Past

In patients with locally advanced (LAPC) or borderline resectable (BRPC) pancreatic cancer, primary chemotherapy with or without radiotherapy is recommended for local downstaging to enable a potentially curable resection. FOLFIRINOX or gemcitabine-based chemotherapy are in common use. However, it is currently unclear what chemotherapy should be preferred for patients with LAPC and BRPC. Previous studies investigating this question are available, but often include a limited number of patients, combine LAPC with BRPC, or combine both chemotherapy regimen.1,2,3,4

Present

In this study, we report for the first time the outcomes separately for BRCP and LAPC, and by chemotherapy regimen including FOLFIRINOX or gemcitabine-based regimen with the largest patient number currently available from high-volume international centers (Eshmuminov et al. in press).5 Intriguingly, for resected patients, outcomes are similar between FOLFIRINOX or gemcitabine-based regimen for both BRPC and LAPC. Primary treatment with FOLFIRINOX compared with gemcitabine-based chemotherapy appears to provide a survival benefit for patients who are ultimately unresectable.

Future

FOLFIRINOX is preferred for patients with good performance status due to the survival benefit in patients who ultimately do not undergo resection.
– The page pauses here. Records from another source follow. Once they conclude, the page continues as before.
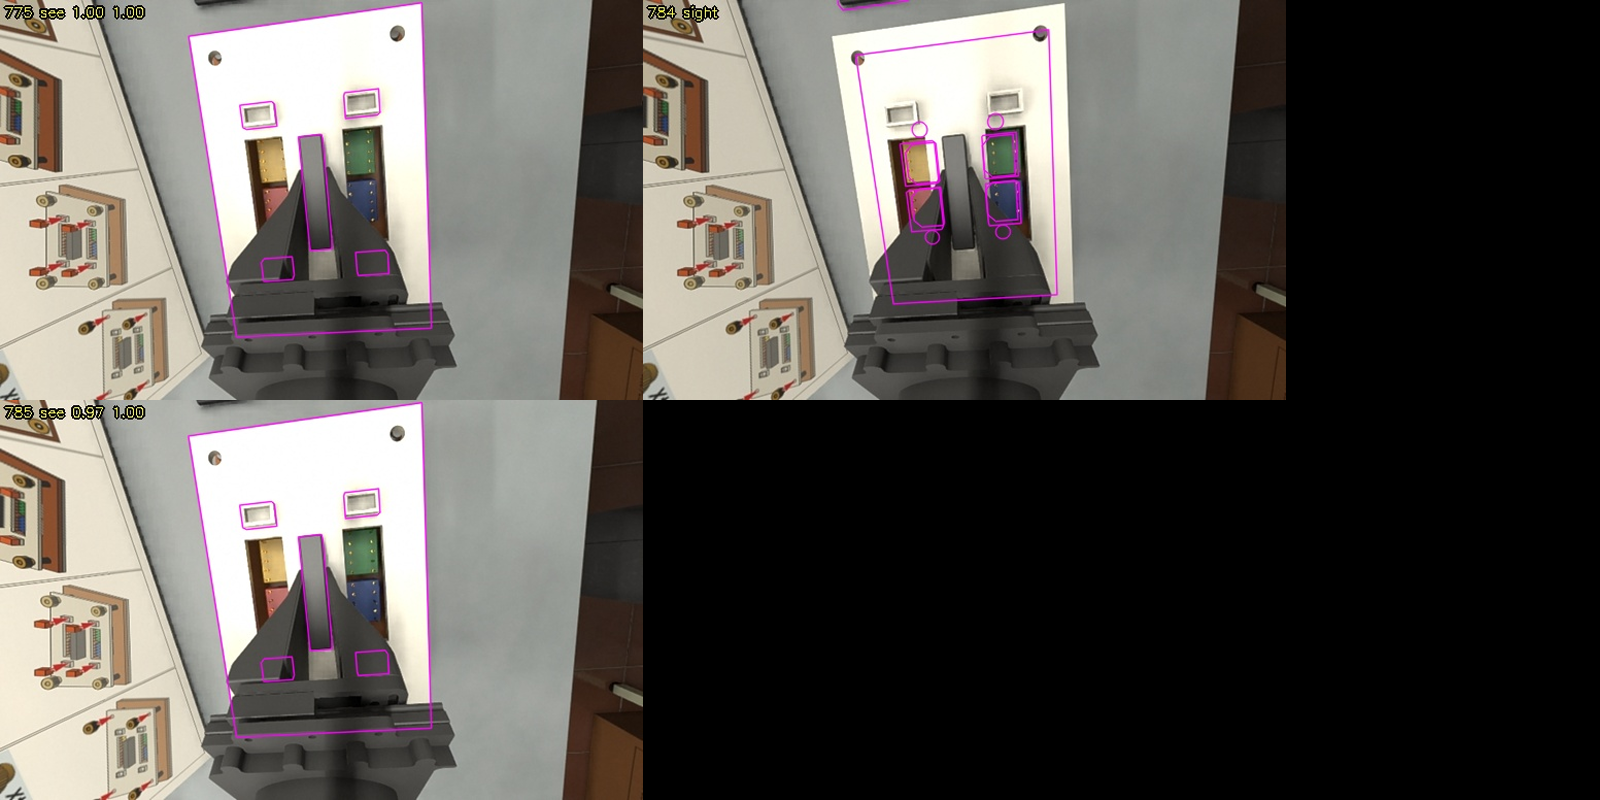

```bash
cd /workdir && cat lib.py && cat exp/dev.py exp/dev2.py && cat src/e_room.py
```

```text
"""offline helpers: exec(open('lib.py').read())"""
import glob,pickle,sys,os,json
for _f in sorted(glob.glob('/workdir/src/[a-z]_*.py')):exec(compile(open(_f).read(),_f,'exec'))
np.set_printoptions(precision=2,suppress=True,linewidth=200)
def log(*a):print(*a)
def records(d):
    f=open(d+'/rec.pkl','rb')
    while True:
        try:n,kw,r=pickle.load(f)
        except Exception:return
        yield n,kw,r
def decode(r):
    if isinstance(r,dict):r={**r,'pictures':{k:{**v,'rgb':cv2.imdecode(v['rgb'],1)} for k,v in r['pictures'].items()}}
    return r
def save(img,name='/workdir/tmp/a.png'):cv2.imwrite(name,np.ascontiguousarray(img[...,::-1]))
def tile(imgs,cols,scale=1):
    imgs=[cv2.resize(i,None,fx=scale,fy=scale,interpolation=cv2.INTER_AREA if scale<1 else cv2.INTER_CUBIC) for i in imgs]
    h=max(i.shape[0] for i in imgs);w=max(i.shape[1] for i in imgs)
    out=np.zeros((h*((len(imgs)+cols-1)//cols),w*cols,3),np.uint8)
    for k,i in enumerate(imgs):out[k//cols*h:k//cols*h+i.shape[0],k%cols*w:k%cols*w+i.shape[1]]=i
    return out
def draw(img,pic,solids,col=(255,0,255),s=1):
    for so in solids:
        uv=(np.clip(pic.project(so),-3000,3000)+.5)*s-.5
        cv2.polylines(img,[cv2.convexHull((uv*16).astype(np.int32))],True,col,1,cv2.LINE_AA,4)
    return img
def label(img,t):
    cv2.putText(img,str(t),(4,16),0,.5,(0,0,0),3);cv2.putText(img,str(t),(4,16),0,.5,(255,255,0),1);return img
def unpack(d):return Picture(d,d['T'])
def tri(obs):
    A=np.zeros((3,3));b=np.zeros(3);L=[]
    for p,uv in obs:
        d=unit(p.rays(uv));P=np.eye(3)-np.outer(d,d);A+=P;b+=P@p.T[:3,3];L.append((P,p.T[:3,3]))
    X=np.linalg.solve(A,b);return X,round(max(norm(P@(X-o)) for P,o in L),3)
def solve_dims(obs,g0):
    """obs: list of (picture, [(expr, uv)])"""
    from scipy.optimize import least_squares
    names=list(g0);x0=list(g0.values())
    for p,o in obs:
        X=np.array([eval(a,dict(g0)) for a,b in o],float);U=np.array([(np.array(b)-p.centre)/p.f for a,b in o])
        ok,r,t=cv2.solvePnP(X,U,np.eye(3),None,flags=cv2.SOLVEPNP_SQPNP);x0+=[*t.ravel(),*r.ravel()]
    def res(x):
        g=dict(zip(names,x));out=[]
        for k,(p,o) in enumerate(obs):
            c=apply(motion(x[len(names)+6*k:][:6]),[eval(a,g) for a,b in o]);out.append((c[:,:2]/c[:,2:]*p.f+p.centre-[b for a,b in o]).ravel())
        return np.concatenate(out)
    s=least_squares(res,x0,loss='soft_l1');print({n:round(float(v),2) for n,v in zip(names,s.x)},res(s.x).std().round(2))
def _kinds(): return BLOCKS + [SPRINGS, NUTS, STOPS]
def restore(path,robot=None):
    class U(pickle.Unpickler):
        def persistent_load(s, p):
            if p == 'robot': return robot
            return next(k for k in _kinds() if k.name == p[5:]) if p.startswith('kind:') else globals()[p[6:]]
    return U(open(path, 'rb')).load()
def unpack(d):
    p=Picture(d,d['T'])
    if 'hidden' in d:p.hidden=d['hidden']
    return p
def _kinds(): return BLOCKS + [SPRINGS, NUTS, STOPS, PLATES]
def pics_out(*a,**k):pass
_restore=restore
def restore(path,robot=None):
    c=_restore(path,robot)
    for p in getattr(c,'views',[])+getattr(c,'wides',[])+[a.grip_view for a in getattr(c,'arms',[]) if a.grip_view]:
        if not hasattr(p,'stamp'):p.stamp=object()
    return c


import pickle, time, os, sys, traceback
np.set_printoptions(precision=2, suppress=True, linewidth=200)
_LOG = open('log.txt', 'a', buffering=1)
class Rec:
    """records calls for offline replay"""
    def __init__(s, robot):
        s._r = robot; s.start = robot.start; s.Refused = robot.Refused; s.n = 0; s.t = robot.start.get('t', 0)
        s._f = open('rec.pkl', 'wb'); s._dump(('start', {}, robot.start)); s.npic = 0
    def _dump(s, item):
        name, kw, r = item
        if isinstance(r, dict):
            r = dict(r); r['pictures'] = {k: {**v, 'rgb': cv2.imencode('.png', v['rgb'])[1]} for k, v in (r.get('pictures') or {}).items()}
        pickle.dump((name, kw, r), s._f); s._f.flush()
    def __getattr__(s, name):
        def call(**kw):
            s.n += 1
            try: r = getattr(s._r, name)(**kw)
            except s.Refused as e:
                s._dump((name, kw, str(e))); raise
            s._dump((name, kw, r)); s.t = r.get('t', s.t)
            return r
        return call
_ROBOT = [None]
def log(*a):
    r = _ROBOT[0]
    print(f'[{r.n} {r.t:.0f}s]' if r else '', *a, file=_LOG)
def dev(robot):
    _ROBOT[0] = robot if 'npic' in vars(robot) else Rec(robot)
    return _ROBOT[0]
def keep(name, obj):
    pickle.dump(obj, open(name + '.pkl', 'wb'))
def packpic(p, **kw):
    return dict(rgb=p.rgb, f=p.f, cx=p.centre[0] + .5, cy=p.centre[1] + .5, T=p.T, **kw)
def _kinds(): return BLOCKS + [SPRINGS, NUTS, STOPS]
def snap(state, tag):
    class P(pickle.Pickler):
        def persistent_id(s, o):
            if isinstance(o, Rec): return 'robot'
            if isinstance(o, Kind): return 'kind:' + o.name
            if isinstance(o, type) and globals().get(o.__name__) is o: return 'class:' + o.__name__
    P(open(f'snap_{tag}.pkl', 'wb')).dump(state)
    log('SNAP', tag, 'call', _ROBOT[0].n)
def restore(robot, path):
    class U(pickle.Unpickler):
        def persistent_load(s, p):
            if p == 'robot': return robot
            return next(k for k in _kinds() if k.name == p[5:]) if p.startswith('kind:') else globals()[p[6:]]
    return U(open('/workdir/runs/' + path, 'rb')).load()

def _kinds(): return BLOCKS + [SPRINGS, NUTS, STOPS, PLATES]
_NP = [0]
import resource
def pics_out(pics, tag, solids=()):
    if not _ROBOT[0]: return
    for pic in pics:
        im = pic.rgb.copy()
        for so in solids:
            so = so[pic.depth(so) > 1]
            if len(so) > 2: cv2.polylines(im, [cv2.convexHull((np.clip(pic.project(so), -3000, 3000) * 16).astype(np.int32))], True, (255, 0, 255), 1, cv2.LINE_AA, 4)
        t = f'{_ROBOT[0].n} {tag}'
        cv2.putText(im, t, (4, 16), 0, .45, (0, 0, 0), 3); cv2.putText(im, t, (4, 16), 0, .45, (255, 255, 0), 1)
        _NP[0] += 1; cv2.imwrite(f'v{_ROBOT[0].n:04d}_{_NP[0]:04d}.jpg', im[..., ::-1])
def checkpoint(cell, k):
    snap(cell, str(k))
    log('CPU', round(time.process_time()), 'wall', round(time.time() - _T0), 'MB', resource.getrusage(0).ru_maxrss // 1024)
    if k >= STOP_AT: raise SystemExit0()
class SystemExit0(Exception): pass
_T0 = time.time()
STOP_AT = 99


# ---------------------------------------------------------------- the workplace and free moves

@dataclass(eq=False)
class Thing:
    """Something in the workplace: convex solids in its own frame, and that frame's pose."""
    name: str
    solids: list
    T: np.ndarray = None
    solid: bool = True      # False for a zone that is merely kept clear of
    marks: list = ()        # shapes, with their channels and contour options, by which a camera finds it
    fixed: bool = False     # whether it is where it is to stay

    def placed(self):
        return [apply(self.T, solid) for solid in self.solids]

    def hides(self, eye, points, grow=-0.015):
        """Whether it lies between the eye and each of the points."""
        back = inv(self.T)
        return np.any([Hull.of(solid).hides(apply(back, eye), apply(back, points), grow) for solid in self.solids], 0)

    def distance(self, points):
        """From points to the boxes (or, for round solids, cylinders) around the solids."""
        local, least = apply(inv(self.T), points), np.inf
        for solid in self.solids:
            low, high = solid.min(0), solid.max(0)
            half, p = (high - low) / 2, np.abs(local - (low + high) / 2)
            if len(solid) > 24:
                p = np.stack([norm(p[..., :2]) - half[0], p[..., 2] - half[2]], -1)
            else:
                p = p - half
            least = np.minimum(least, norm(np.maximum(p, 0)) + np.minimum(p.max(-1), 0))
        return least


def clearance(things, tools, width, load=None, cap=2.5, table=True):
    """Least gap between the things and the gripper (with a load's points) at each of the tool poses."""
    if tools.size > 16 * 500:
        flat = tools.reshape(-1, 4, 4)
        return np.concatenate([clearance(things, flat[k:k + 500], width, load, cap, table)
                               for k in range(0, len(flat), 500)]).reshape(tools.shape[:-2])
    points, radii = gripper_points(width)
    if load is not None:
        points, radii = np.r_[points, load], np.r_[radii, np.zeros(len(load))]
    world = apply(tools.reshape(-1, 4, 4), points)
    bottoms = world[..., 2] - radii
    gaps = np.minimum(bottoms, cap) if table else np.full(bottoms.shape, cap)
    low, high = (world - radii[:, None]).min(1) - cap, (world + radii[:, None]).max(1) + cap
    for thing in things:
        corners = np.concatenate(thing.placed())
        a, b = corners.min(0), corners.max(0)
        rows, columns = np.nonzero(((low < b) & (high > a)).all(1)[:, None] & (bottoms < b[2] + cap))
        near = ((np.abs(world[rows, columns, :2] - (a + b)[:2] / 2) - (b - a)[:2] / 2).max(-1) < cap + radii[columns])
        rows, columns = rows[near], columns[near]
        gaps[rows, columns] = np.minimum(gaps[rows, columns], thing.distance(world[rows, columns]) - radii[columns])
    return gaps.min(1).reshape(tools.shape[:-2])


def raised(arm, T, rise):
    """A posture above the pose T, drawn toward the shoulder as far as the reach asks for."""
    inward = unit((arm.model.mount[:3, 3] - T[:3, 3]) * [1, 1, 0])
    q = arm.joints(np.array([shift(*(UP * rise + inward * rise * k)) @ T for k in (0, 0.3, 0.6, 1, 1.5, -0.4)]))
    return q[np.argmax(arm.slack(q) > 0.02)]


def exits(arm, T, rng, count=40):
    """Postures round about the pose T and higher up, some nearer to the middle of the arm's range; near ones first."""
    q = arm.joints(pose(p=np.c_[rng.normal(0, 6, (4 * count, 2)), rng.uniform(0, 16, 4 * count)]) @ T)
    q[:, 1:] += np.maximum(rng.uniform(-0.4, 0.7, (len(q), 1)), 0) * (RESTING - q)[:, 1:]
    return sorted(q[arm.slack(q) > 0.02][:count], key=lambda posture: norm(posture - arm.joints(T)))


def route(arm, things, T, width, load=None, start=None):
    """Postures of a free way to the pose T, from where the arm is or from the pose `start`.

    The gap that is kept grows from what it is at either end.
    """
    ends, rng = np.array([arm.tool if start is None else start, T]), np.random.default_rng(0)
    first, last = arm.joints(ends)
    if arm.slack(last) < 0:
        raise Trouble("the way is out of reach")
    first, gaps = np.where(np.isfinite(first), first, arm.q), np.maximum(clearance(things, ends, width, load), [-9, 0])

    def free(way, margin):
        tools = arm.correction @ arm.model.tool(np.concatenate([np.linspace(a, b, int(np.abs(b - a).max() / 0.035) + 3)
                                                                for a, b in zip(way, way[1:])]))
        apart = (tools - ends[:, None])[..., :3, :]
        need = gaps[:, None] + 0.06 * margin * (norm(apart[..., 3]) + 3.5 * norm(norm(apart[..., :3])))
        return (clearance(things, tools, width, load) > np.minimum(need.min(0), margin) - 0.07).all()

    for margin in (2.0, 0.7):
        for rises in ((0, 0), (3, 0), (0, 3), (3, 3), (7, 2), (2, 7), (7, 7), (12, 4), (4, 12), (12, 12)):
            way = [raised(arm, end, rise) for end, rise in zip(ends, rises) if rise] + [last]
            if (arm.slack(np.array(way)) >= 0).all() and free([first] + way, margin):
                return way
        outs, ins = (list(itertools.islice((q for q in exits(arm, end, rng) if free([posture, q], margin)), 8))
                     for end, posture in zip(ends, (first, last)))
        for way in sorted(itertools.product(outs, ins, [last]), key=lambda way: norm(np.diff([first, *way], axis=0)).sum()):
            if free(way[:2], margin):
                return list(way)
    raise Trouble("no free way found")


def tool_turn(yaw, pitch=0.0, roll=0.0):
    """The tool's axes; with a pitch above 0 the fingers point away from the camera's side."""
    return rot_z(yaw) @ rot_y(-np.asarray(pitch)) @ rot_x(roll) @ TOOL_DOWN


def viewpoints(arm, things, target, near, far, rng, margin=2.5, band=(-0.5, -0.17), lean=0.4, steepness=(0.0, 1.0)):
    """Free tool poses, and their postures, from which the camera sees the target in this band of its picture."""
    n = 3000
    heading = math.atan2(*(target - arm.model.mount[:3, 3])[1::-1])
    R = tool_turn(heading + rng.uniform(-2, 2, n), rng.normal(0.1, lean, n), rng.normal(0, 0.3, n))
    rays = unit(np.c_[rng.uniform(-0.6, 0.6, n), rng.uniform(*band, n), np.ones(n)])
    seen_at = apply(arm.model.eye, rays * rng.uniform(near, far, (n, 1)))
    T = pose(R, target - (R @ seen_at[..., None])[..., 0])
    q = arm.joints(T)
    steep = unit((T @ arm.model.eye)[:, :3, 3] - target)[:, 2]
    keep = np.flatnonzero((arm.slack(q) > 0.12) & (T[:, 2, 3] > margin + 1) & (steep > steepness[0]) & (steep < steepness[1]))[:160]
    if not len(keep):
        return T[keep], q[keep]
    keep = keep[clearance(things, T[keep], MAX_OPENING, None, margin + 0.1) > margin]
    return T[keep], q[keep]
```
Gemcitabine-based regimen can be considered as a reasonable alternative to FOLFIRINOX, particularly in patients who have a less robust performance status. Nevertheless, resection offers the best chance for prolonged survival. Future prospective studies are necessary to optimize patient selection for each regimen as well as clarify the optimal duration of neoadjuvant treatment.